OPINION

OPINION | JOHN BRUMMETT: Should people really rule?

Proposed Issue 2 asks voters to concede they're less responsible than legislators.

If Issue 2 passes because voters don't pay enough attention to realize they're being insulted, then the legislative premise will be borne out.

My personal observation--a sad one, made with apologies to both groups--is that the Arkansas General Assembly is a solid microcosm of the people of the state.

Issue 2 is a legislative referral, and it is simple. It is to put in the state Constitution that proposed ballot issues--constitutional amendments or initiated acts--will be considered approved by the people only if 60 percent of them vote in approval. Currently a simple 50 percent plus one does the trick, such as on Issue 2.

Do you get the irony that it would take only a majority vote of the people to require a 60 percent vote of the people?

The legislative reasoning also is simple. It's that the people keep doing stupid stuff and must be saved from themselves.

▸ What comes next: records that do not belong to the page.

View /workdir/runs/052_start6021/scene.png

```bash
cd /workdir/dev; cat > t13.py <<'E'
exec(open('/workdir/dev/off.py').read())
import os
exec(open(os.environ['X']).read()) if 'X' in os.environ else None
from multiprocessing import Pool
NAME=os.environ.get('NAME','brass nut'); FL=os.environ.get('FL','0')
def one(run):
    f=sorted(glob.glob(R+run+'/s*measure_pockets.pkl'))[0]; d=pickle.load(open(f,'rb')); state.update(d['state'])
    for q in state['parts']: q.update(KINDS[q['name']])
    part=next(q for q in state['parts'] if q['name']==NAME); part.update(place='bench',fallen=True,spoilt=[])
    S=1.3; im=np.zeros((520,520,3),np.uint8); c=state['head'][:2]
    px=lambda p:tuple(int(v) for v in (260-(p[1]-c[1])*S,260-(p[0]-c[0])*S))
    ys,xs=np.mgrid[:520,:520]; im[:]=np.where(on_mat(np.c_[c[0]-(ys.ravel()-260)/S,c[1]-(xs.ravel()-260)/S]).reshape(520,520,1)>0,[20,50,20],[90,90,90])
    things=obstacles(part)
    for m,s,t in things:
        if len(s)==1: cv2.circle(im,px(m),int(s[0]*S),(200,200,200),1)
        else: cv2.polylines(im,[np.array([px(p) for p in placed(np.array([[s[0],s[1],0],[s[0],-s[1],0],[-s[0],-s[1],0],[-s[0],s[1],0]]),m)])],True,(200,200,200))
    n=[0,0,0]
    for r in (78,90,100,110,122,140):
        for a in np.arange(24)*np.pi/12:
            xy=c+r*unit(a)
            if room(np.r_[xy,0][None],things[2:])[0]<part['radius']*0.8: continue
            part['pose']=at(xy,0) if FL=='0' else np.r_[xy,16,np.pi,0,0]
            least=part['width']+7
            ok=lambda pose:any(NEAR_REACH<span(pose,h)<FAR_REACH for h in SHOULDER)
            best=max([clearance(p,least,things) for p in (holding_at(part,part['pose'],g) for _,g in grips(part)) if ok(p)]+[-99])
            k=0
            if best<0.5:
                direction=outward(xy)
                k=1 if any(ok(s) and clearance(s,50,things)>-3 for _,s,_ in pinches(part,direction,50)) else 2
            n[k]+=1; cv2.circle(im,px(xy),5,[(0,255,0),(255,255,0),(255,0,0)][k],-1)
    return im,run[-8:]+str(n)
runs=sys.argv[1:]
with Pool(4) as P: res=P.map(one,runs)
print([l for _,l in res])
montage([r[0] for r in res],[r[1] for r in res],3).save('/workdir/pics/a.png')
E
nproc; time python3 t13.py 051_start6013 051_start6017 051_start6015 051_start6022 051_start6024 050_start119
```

While that's true in terms of electing those very legislators and giving electoral votes to Donald Trump, the legislative offense-taking has to do solely with voter preference on a run of recent ballot issues.

In-charge Republican legislators are aghast that the people have voted--quite understandably in terms of their self-interest--to raise their minimum wage and legalize marijuana for medical purposes, with a doctor's note, for dealing with pain, illness or cancer-treatment effects.

There is a basic rhetorical debate about Issue 2 now taking place on an insiders' level among Republican legislators and people's advocates.

Critics say Issue 2 means legislators could make a law by a simple majority while the people could not except by 60 percent. Republican legislators say that's hogwash because Issue 2 plainly says that the proposed new 60 percent threshold applies both to legislatively referred ballot issues and those qualified by public initiative and petitions.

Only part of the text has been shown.